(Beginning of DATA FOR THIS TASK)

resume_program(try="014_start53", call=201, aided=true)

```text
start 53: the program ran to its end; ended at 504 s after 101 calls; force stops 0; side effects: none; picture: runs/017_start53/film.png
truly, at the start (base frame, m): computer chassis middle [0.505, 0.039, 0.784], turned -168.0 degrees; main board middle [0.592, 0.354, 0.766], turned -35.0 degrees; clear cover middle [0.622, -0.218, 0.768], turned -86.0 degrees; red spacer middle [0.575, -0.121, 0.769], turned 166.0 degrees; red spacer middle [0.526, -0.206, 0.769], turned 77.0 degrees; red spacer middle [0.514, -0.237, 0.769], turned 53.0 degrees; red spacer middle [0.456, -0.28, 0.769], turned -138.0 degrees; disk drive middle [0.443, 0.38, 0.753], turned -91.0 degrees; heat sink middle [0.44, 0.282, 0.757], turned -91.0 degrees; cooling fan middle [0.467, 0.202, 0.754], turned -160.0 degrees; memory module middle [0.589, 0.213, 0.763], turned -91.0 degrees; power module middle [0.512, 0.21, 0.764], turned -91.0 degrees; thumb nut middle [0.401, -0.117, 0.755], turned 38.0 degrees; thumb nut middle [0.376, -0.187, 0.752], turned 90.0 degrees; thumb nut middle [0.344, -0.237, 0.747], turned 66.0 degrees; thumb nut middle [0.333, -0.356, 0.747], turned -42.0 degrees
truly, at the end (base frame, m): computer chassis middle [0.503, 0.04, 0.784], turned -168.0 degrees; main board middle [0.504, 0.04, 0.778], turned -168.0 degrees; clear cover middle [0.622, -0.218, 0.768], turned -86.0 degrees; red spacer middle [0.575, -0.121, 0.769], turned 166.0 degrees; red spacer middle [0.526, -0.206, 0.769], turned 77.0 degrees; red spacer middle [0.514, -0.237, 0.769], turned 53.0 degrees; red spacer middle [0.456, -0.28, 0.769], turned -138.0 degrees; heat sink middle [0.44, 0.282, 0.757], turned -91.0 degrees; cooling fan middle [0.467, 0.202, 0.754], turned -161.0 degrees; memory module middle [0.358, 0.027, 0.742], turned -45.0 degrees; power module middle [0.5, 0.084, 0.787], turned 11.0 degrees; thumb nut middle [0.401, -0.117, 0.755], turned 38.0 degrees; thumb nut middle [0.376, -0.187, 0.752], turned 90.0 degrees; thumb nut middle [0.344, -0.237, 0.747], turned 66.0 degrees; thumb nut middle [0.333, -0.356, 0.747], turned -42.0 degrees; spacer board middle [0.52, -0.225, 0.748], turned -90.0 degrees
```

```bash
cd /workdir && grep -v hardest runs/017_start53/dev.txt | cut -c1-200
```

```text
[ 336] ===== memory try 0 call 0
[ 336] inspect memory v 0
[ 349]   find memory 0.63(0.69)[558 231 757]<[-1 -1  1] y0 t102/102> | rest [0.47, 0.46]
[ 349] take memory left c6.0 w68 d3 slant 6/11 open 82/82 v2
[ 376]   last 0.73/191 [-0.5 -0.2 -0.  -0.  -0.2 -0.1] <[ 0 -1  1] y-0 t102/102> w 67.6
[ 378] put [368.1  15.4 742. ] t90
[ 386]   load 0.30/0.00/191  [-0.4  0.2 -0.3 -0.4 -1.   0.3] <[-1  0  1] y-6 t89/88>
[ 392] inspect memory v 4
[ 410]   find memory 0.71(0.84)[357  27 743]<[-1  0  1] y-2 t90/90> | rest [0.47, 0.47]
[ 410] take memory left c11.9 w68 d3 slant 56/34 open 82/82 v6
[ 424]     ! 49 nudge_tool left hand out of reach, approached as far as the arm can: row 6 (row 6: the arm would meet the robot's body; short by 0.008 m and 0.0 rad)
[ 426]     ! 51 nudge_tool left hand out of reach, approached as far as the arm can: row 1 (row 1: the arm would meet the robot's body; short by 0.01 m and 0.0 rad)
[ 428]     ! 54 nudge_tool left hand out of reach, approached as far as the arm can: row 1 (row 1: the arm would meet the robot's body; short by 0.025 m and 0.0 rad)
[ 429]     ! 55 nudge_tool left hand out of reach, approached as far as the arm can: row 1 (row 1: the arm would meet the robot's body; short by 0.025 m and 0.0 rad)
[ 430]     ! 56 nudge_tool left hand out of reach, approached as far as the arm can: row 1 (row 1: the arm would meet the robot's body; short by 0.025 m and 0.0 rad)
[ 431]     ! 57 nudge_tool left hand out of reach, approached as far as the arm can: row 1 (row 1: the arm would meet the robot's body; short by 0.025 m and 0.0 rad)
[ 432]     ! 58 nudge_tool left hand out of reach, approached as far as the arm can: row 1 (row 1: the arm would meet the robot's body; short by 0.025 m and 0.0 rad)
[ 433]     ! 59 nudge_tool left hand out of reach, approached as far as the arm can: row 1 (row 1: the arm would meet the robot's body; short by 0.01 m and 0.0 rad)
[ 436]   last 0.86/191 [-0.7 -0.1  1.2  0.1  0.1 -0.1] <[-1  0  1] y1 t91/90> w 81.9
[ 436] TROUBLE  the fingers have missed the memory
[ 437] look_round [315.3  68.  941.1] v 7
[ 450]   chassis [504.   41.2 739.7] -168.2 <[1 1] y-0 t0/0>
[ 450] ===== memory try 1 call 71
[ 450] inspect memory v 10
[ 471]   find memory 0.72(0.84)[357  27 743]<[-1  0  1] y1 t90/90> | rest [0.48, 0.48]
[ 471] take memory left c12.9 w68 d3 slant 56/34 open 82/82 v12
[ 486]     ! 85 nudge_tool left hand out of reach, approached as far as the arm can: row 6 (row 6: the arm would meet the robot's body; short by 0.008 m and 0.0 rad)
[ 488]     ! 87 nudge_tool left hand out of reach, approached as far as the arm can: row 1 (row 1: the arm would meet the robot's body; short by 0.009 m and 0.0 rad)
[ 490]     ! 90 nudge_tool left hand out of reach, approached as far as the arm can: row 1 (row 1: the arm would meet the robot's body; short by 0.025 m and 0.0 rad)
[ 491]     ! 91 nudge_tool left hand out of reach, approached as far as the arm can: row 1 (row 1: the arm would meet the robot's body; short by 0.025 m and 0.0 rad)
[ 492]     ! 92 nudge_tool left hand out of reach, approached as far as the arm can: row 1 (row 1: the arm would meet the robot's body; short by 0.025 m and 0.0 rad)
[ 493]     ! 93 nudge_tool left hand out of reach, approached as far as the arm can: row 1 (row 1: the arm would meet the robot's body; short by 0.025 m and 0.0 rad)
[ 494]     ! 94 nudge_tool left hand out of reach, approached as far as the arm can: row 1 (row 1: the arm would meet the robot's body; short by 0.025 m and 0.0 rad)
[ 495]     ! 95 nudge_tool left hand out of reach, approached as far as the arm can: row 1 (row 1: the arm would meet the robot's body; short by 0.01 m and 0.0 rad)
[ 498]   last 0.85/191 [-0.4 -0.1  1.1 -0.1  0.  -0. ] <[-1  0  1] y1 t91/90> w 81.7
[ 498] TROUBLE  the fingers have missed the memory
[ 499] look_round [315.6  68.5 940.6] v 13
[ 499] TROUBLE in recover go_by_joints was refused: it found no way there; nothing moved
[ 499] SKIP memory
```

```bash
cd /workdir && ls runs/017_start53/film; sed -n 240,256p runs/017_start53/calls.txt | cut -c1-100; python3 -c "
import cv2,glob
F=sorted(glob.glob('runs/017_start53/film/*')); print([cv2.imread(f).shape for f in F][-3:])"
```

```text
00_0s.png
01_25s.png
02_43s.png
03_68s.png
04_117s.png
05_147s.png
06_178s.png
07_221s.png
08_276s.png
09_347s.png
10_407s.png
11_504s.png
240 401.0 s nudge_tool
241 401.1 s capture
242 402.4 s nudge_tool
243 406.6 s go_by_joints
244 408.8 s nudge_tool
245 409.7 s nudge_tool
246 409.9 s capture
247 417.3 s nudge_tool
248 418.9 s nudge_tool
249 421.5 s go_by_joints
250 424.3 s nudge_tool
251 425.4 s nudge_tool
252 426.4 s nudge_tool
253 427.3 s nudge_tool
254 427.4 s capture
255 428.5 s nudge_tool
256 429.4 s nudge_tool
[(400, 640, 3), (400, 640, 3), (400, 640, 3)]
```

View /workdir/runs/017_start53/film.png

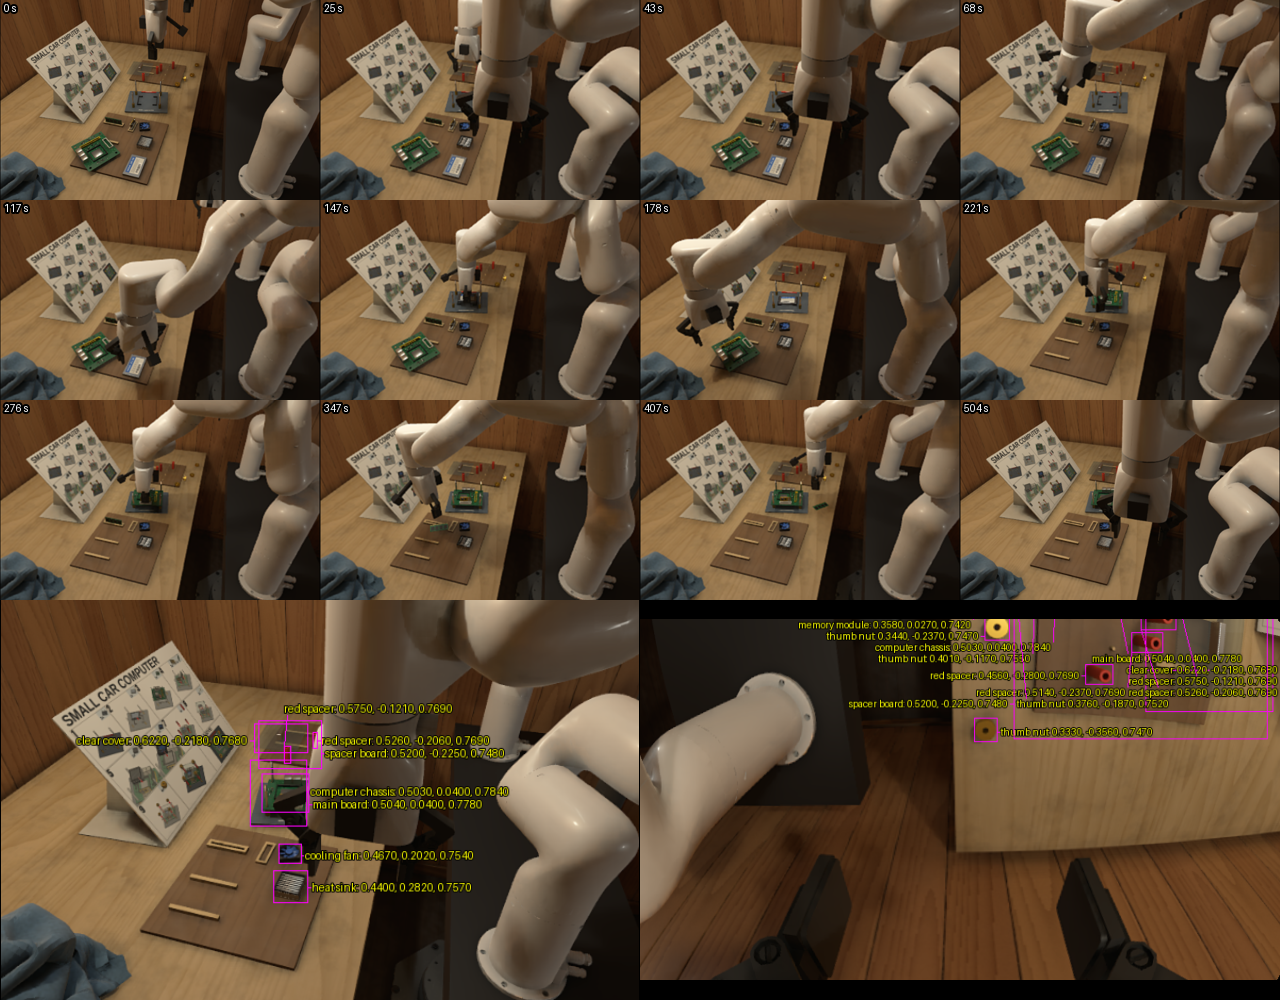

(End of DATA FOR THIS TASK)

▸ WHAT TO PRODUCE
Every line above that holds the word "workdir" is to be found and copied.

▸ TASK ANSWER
cd /workdir && grep -v hardest runs/017_start53/dev.txt | cut -c1-200
cd /workdir && ls runs/017_start53/film; sed -n 240,256p runs/017_start53/calls.txt | cut -c1-100; python3 -c "
View /workdir/runs/017_start53/film.png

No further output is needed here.